Ponoć od jakiegoś czasu mają mieć kryzys. Jak to wywnioskowano? Para rzadko pokazuje się na imprezach razem. Ostatni raz w lutym tego roku. Pawła miało zabraknąć na urodzinach aktorki, a głównym powodem konfliktów miała być jej kariera filmowa. Aktor podobno miał dość zajmowania się domem samemu.
Co wnikliwsi zawistnicy analizowali wywiady tej gwiazdorskiej pary. Ona mówi o nim „ojciec moich dzieci” i ogólnie unika tematu o partnerze. On natomiast przyznał ostatnio, że „nie ma żony” i „mentalnie to cały czas ma jedną walizkę. Niech tam sobie stoi. Zawsze trzeba być spakowanym”.
Pojawienie się na pokazie filmu „Kler” z poznanianką o imieniu Ewa podgrzało atmosferę. Wulkan plotek wybuchł. Niektórzy zastanawiają się, czy nie jest to akcja mająca pozbawić ich intratnej reklamy, a przecież w grę wchodzi milion złotych.

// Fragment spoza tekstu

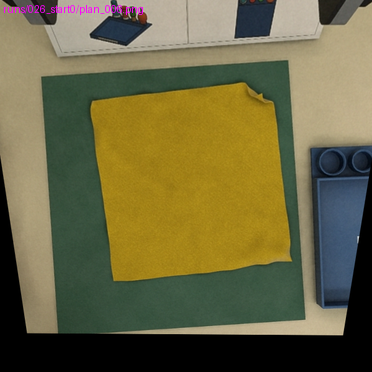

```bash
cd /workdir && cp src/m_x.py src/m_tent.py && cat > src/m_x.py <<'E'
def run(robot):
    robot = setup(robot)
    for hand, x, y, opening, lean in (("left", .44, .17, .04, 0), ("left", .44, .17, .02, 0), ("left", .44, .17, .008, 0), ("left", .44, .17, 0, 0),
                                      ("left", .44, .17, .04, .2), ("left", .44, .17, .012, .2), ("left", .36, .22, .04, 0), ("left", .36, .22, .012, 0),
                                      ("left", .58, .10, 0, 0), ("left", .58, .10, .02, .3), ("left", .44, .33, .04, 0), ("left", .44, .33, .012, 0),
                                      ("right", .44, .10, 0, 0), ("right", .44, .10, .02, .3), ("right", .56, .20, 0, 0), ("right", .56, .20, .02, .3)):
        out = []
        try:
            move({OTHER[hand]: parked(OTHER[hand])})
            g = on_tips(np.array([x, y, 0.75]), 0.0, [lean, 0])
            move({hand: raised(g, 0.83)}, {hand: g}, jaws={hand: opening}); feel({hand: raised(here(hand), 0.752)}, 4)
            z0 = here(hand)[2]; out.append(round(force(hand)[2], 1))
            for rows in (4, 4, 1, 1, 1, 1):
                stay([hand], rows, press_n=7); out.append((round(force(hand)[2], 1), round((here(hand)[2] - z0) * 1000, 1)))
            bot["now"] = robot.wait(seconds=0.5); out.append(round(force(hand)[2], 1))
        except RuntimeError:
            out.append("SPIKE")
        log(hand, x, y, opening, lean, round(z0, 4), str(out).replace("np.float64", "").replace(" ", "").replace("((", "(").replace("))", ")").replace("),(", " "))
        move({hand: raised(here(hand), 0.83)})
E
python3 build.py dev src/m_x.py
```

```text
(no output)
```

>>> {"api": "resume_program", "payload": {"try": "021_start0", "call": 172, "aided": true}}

Medioznawca dr Wojciech Szalkiewicz (52 l.) nie ma wątpliwości, że hejt w internecie ma na celu zniszczenie ich kariery. – Po to ludzie wyrażają niepochlebne opinie, żeby komuś dokuczyć, zaszkodzić, jakbyśmy tego nie ujęli. Hejt w pewnym stopniu może być zjawiskiem groźnym. Sprowadza się do wyśmiewania, ośmieszania, wyszydzania. Hejt w internecie to jest inna forma tych zjawisk – tłumaczy „Super Expressowi"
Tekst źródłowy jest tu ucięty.